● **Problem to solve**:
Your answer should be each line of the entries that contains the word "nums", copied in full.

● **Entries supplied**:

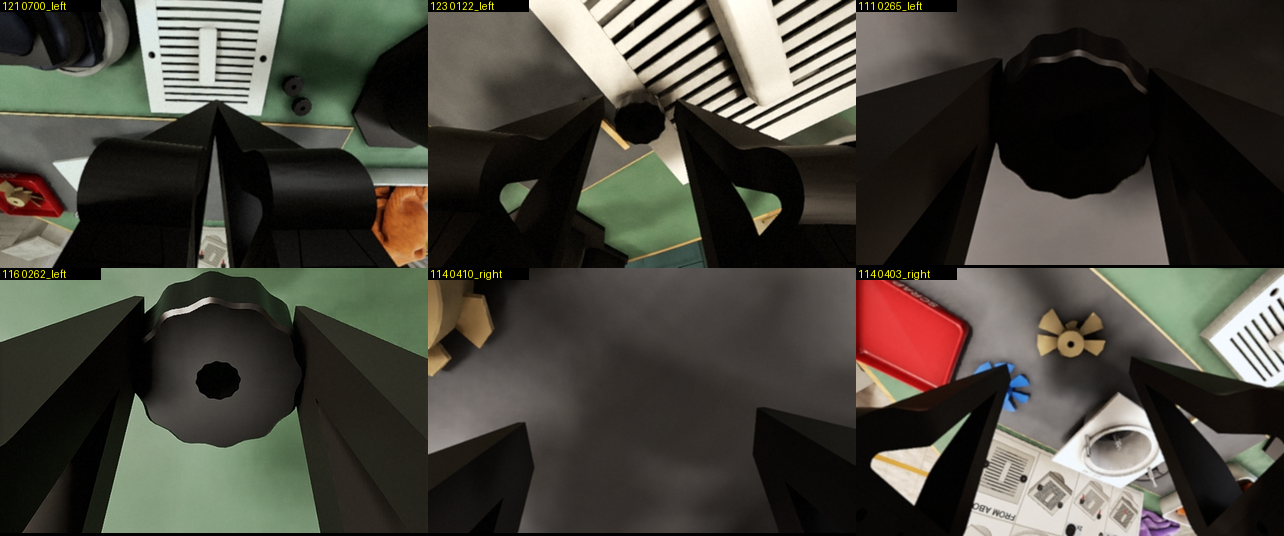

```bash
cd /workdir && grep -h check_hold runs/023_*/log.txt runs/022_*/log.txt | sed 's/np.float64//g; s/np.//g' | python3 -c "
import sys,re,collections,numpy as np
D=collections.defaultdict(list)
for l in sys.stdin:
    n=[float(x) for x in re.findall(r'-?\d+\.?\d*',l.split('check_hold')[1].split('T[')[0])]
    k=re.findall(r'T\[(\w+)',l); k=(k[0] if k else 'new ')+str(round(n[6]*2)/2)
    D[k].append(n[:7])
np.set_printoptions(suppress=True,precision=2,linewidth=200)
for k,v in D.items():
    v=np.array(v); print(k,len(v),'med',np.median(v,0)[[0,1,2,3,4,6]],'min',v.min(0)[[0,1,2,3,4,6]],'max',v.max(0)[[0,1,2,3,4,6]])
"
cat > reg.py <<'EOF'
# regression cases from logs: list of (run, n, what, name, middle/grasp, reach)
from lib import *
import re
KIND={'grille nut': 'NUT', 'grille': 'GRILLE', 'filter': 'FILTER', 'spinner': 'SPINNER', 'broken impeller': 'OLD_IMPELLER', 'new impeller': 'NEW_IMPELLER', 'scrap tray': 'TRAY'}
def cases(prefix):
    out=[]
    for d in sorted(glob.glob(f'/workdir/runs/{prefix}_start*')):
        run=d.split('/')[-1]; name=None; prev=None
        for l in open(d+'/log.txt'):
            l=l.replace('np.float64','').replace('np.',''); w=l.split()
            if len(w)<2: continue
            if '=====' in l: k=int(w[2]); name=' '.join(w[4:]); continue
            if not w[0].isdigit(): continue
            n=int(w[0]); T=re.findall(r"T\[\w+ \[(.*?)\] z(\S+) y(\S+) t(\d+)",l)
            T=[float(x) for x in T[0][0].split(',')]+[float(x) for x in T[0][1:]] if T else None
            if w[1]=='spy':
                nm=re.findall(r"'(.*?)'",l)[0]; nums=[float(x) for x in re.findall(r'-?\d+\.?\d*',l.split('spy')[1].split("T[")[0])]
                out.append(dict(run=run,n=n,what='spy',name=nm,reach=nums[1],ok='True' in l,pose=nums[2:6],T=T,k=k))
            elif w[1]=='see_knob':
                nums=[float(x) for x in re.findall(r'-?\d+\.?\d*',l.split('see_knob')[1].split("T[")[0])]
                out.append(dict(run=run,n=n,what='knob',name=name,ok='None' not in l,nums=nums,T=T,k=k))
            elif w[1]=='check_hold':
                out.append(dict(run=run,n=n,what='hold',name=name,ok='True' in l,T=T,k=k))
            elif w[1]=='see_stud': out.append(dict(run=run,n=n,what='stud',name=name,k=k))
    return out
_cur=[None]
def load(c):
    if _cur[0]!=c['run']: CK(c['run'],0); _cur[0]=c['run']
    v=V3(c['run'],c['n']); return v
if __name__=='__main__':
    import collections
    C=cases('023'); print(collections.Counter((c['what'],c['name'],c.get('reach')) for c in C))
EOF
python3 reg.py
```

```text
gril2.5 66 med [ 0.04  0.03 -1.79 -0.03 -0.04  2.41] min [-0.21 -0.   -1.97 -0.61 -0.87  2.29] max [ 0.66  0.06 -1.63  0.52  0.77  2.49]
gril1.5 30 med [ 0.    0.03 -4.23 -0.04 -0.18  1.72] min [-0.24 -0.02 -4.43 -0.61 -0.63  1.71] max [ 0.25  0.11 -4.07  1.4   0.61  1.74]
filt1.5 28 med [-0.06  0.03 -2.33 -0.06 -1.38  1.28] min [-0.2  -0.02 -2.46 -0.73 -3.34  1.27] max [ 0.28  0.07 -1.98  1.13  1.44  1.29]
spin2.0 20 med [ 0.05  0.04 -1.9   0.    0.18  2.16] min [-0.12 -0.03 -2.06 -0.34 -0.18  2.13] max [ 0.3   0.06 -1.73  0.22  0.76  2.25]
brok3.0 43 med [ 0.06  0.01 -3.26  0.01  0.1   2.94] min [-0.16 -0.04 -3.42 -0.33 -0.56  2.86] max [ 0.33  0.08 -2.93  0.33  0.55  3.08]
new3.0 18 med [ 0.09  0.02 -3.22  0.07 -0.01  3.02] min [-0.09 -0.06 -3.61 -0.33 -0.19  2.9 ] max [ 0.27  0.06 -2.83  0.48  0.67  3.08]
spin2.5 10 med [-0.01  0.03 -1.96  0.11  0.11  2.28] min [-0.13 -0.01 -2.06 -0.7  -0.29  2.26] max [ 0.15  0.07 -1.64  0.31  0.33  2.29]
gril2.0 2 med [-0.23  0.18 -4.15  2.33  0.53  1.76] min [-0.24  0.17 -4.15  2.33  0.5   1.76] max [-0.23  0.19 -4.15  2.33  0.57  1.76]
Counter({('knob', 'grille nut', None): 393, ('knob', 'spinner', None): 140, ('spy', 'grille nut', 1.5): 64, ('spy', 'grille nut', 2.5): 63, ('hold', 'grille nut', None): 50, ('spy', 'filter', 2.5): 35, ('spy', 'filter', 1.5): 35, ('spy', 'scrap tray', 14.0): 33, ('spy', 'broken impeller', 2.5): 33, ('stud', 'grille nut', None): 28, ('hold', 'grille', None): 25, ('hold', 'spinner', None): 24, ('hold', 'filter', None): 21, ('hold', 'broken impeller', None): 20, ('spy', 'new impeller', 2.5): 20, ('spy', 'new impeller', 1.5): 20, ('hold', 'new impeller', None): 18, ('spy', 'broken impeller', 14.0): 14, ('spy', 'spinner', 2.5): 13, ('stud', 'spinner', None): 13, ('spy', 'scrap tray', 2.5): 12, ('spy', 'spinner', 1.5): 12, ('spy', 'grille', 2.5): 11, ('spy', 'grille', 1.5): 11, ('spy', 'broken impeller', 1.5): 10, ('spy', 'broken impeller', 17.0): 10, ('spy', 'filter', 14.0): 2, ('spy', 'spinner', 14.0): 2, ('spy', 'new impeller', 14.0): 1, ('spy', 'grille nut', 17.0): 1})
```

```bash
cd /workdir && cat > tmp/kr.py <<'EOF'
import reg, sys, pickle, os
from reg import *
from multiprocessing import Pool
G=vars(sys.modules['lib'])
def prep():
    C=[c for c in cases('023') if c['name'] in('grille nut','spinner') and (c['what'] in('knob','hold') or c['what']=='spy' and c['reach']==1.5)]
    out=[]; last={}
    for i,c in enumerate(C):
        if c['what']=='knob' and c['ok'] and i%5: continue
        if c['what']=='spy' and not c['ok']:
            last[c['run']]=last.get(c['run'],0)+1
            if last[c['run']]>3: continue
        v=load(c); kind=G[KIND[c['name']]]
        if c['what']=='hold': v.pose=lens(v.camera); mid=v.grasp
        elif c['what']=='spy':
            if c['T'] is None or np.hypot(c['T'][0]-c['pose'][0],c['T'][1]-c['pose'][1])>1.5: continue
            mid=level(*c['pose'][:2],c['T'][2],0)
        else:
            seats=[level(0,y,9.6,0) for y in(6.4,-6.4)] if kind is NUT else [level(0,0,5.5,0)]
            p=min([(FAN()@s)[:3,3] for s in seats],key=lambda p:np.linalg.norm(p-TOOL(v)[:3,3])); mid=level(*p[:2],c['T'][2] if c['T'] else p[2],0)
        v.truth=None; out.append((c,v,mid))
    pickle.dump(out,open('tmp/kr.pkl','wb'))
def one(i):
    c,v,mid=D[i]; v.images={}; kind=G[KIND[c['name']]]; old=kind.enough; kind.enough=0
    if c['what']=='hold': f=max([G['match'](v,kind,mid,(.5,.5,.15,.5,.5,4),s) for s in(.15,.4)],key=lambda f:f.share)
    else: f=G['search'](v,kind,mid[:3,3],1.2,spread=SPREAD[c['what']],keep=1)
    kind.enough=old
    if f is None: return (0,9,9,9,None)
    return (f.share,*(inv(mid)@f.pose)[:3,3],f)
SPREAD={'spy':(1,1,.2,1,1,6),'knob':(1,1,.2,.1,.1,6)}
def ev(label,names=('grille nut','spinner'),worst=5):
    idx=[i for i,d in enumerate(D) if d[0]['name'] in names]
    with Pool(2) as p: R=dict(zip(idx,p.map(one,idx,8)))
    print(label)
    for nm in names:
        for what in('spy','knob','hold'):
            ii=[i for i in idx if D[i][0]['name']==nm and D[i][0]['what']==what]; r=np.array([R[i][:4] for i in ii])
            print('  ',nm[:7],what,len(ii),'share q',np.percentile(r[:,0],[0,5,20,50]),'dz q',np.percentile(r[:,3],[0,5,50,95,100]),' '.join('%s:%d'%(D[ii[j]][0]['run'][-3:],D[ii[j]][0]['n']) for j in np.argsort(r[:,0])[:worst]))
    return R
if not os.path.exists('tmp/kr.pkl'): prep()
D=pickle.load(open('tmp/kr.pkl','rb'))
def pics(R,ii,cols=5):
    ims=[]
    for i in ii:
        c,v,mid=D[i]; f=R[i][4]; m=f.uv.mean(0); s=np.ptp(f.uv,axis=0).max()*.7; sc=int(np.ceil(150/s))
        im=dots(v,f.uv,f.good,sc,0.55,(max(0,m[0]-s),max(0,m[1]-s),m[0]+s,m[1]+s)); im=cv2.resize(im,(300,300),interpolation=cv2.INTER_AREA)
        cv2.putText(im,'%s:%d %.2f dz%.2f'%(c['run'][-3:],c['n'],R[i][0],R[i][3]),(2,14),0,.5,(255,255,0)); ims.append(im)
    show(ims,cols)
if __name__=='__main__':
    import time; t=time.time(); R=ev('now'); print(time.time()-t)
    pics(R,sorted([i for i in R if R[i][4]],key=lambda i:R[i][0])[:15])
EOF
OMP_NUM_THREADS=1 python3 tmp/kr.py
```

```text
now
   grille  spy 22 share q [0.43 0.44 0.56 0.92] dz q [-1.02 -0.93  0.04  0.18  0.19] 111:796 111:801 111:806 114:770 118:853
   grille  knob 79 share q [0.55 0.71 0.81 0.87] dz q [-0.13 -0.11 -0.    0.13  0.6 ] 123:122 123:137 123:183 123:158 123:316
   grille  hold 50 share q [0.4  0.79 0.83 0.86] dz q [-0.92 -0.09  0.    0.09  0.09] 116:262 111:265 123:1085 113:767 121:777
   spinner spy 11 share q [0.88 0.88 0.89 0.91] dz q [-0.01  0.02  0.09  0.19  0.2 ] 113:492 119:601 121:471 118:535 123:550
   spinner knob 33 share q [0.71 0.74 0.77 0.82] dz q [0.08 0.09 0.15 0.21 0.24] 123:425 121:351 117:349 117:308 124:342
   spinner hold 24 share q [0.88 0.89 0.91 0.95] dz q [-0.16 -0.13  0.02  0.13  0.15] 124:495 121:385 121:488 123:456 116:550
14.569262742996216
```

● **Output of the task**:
                nm=re.findall(r"'(.*?)'",l)[0]; nums=[float(x) for x in re.findall(r'-?\d+\.?\d*',l.split('spy')[1].split("T[")[0])]
                out.append(dict(run=run,n=n,what='spy',name=nm,reach=nums[1],ok='True' in l,pose=nums[2:6],T=T,k=k))
                nums=[float(x) for x in re.findall(r'-?\d+\.?\d*',l.split('see_knob')[1].split("T[")[0])]
                out.append(dict(run=run,n=n,what='knob',name=name,ok='None' not in l,nums=nums,T=T,k=k))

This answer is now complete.